CeleBreak is a sports technology company that operates a digital platform to make football (soccer) accessible by connecting amateur players for pick-up games, tournaments, leagues, training sessions, and private field rentals.[1][2][3] Founded in 2015 and headquartered in Barcelona, Spain, it serves the amateur sports community across multiple cities including Barcelona, Los Angeles, Berlin, Frankfurt, Hamburg, Munich, and Dubai, with over $1.81M raised in unattributed funding and an estimated revenue of $6M.[1][2] The platform solves the challenge of finding games, fields, and players by enabling easy organization and participation, fostering community growth with 11-50 employees and operations in mobile app development.[1][2]

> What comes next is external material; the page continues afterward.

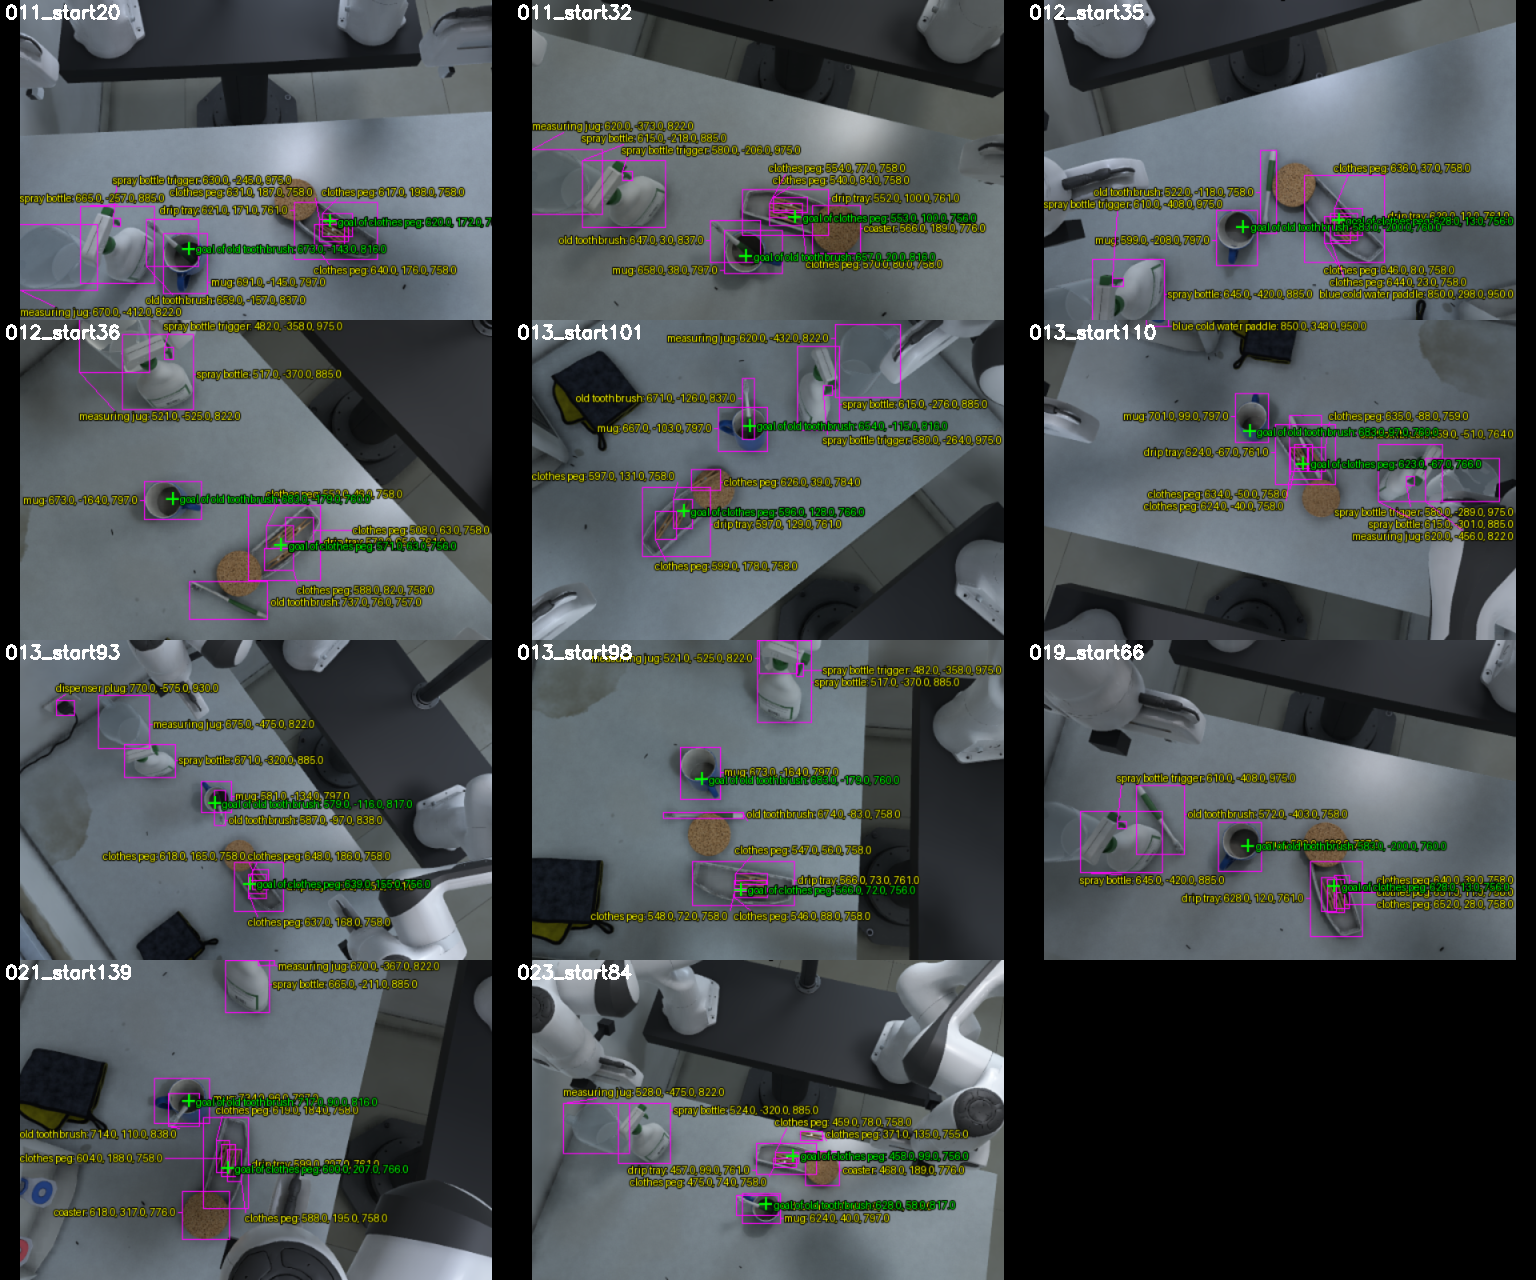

CeleBreak was founded in 2015 in Barcelona, Spain, at Carrer de Joaquim Ruyra, 9-11, with a focus on building football communities through technology.[1][2][3] While specific founders are not detailed in available sources, the company emerged to address the need for accessible football experiences for amateurs, expanding from Barcelona to international cities like Los Angeles, Berlin, Frankfurt, Hamburg, Munich, and Dubai.[2][3] Early traction came via its app, which organizes games and events, leading to steady growth including $1.81M in total funding through one unattributed round and partnerships for field rentals.[1][2] Pivotal moments include scaling to multiple countries and cities, with recent job postings for community builders and interns in Dubai and Madrid signaling expansion.[3]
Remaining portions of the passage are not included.